Why the EU lost the vaccine war - by Bruno Macaes for UnHerd

The bloc is ill-at-ease with technology, and that will be its downfall


February 2, 2021


Bruno Maçães is a Portuguese political scientist, politician, business strategist, author and is currently a non-resident Senior Fellow at Hudson Institute in Washington. He was the Portuguese Europe Minister from 2013-2015


The article begins with these comments:


One of the most striking developments in the early months of coronavirus was the way that the disaster very soon became a contest between states. Always heralded as a textbook case of the need for global cooperation, pandemics turned out to be prime examples of global competition.
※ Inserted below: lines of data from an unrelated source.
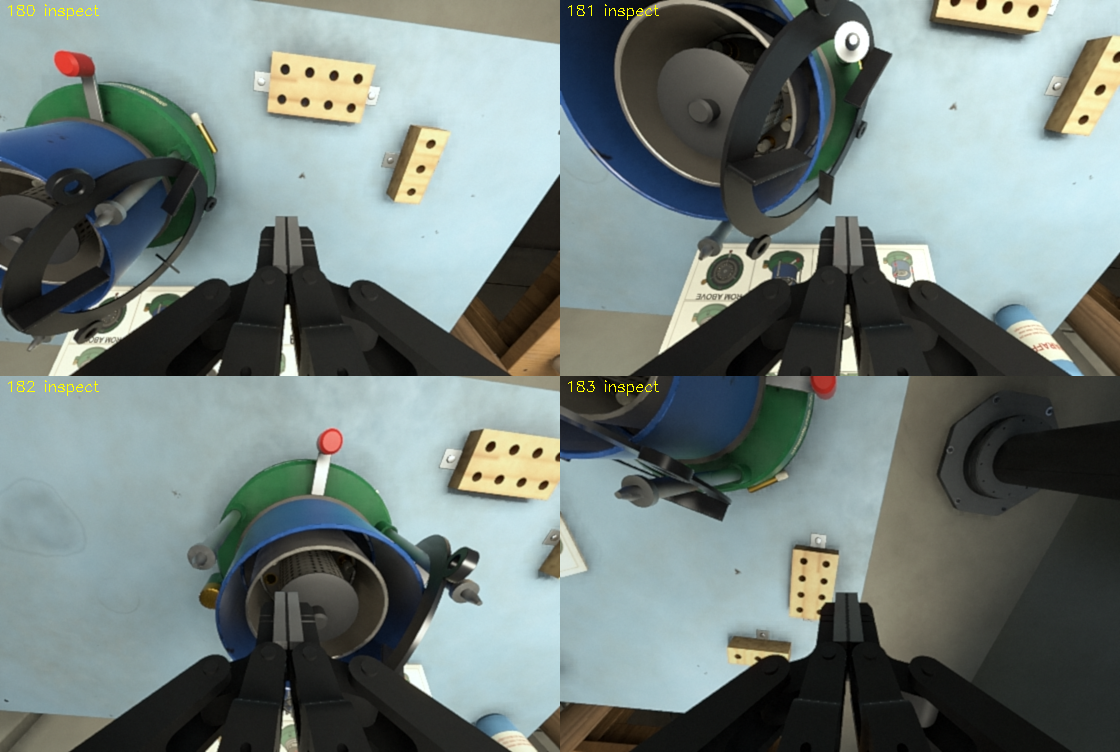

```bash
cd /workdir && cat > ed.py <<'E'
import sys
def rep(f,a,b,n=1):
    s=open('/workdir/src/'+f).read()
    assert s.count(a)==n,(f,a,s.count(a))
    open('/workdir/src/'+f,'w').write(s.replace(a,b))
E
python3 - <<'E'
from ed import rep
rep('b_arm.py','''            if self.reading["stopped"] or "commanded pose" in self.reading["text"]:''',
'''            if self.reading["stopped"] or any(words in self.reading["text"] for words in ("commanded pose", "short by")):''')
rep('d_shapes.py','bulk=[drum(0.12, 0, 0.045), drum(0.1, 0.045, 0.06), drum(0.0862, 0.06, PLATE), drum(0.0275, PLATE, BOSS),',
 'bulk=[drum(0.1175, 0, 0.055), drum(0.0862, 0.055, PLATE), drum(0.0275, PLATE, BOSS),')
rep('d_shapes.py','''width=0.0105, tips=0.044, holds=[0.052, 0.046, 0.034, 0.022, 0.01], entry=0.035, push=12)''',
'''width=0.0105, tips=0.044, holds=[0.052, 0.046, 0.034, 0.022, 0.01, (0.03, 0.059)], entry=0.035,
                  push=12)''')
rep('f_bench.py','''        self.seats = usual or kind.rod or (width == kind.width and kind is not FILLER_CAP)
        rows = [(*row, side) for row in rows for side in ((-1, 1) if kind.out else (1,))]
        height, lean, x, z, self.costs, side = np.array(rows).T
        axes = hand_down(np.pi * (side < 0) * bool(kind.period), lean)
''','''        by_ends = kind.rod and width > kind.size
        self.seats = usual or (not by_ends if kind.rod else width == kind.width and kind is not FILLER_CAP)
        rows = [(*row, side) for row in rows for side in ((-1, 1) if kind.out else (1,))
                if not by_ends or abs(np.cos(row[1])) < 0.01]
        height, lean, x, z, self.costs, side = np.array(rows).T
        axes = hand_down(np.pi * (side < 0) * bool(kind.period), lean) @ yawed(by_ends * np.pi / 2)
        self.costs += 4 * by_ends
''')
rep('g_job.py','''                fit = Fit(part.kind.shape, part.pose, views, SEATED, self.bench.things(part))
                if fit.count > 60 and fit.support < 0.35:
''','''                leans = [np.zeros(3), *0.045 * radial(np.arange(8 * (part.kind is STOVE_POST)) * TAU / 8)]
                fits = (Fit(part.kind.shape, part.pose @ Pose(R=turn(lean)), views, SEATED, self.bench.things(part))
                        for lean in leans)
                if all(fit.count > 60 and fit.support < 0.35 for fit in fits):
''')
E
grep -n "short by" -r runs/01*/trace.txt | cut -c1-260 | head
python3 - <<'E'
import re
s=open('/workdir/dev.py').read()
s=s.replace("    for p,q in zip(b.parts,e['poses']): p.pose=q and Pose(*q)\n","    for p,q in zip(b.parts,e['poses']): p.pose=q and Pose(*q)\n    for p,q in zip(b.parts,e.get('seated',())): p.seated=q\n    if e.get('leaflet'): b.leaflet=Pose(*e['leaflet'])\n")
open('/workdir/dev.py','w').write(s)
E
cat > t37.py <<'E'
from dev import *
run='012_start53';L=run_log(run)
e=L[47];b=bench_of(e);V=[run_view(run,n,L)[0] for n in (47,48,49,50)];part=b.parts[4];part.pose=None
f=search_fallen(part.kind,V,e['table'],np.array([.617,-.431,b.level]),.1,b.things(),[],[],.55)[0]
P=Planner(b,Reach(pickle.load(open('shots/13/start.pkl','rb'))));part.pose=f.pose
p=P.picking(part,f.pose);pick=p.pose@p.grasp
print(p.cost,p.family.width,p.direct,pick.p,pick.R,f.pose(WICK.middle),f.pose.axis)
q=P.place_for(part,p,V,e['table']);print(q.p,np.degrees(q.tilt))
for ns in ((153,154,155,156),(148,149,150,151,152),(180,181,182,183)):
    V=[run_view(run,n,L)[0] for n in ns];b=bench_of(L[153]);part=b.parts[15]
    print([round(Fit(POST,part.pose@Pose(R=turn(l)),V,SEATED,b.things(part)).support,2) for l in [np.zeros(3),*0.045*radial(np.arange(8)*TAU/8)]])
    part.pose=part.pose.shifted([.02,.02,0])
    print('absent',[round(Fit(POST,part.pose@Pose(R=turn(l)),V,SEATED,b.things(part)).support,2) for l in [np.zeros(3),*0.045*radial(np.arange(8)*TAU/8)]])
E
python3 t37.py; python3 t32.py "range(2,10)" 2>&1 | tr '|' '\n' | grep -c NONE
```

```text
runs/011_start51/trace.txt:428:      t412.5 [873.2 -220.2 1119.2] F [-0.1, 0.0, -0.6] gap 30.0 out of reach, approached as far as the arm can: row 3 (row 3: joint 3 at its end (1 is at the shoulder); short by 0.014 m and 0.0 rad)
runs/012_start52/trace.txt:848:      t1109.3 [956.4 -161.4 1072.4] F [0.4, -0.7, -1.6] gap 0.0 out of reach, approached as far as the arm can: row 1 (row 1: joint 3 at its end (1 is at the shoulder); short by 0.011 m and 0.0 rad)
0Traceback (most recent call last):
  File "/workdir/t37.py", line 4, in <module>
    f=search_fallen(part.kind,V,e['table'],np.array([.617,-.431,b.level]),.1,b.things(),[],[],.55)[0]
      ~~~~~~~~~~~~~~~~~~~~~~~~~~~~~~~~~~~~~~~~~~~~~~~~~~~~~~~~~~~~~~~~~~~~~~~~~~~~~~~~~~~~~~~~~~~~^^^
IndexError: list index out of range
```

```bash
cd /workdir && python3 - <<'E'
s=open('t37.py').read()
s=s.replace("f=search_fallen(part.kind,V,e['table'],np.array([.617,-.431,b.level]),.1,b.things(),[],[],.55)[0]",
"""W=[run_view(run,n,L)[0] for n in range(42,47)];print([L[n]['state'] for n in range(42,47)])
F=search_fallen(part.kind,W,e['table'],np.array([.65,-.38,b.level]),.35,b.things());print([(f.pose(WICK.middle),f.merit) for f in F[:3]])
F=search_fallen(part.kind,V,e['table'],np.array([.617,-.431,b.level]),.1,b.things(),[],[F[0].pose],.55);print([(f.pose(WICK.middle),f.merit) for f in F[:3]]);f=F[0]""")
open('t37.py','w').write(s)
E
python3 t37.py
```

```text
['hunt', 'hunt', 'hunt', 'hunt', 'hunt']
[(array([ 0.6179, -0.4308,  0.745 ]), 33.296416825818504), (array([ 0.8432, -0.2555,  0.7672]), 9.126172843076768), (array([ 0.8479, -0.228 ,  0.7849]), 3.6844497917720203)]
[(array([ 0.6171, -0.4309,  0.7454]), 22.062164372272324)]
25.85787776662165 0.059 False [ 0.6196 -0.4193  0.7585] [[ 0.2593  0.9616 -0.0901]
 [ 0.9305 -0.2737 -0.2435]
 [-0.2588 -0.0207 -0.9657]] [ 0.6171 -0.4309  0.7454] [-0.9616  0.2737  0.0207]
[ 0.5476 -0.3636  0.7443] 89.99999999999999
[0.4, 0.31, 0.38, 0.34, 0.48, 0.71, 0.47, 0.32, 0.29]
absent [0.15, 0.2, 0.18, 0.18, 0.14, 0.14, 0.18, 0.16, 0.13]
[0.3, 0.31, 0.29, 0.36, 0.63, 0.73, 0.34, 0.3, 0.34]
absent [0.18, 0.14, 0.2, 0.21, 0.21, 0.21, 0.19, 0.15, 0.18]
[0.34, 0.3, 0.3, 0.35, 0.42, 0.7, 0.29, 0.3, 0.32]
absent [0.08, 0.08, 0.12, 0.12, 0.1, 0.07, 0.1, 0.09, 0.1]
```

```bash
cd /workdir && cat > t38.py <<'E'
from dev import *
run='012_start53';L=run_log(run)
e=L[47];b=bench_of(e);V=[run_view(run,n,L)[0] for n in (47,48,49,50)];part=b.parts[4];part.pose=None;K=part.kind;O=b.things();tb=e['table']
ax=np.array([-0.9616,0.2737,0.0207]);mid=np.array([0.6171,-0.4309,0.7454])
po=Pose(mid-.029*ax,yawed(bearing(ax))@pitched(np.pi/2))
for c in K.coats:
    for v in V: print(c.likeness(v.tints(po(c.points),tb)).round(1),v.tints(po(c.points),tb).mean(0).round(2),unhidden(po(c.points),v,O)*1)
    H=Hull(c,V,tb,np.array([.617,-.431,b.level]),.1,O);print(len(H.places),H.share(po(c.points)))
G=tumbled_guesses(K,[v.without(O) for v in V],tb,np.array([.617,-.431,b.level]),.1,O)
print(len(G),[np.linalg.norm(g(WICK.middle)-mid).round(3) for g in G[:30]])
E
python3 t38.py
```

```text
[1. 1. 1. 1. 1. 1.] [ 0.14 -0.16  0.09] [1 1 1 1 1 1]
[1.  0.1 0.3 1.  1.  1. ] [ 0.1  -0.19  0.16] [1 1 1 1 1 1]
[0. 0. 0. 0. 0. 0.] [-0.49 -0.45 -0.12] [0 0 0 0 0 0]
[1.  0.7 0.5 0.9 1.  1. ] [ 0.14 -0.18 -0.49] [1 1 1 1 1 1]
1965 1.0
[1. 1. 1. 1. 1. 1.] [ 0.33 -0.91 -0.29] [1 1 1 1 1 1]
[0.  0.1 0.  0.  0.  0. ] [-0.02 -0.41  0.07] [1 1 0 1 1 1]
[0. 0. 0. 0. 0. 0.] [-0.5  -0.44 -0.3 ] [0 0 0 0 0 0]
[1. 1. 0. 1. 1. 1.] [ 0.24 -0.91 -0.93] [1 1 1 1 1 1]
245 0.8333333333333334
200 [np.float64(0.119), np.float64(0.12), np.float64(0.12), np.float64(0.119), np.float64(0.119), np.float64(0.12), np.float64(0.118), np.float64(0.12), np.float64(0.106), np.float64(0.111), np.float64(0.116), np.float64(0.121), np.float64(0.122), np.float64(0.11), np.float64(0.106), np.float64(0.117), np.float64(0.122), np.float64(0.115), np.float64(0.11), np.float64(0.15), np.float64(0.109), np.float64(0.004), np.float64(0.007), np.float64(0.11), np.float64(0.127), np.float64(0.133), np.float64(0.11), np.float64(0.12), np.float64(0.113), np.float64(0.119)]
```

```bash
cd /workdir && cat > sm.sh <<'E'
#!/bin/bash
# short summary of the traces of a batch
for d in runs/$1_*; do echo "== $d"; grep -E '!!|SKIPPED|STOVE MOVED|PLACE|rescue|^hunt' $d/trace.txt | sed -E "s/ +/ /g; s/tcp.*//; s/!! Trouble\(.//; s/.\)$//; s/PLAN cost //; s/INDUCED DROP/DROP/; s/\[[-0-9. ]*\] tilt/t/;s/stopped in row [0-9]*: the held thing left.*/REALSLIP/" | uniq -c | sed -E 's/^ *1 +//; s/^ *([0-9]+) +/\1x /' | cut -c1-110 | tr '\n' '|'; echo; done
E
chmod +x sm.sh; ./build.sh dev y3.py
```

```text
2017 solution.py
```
Indeed, once media outlets were able to compare the outbreaks in different countries, most public discussions started to resemble sports commentary — “How your country compares”, as the Financial Times put it. Some countries were praised for the way they were able to flatten the curve. Others seemed to compete only to avoid being last. There were long debates about the most appropriate metrics to evaluate relative performance and elaborate explanations of why some excelled while others failed.


For a while, Sweden seemed to be a winner. Months later it was declared a loser. Germany went from exceptional to average, but New Zealand kept surpassing itself, announcing by the end of the year that it was now reaching the benchmark for coronavirus elimination. One newspaper wrote about Italy, in lines evoking a story worthy of the Olympics, how “Spooked by the dramatic death toll in the Lombardy region, the government of Prime Minister Giuseppe Conte sprang into action, using the license he won through emergency decrees to get the country’s famously sclerotic administration moving. That helped Italy flatten the curve more quickly than anyone thought possible.” Morbid league tables multiplied. They were criticised, of course, but most often because the picture they offered was too static to reflect the realities of the ongoing competition.


With the arrival of the vaccines, state competition took a new form, but not a milder one: an ugly global race for enough doses in which the losers are denied a quick path out of the pandemic. Suddenly, the laggards from the previous iteration of the game seemed for the first time to be ahead. The United Kingdom was the first jurisdiction to approve the new vaccine and quickly pulled ahead of other large advanced economies in the race to vaccinate its population, a rare pandemic success for the country.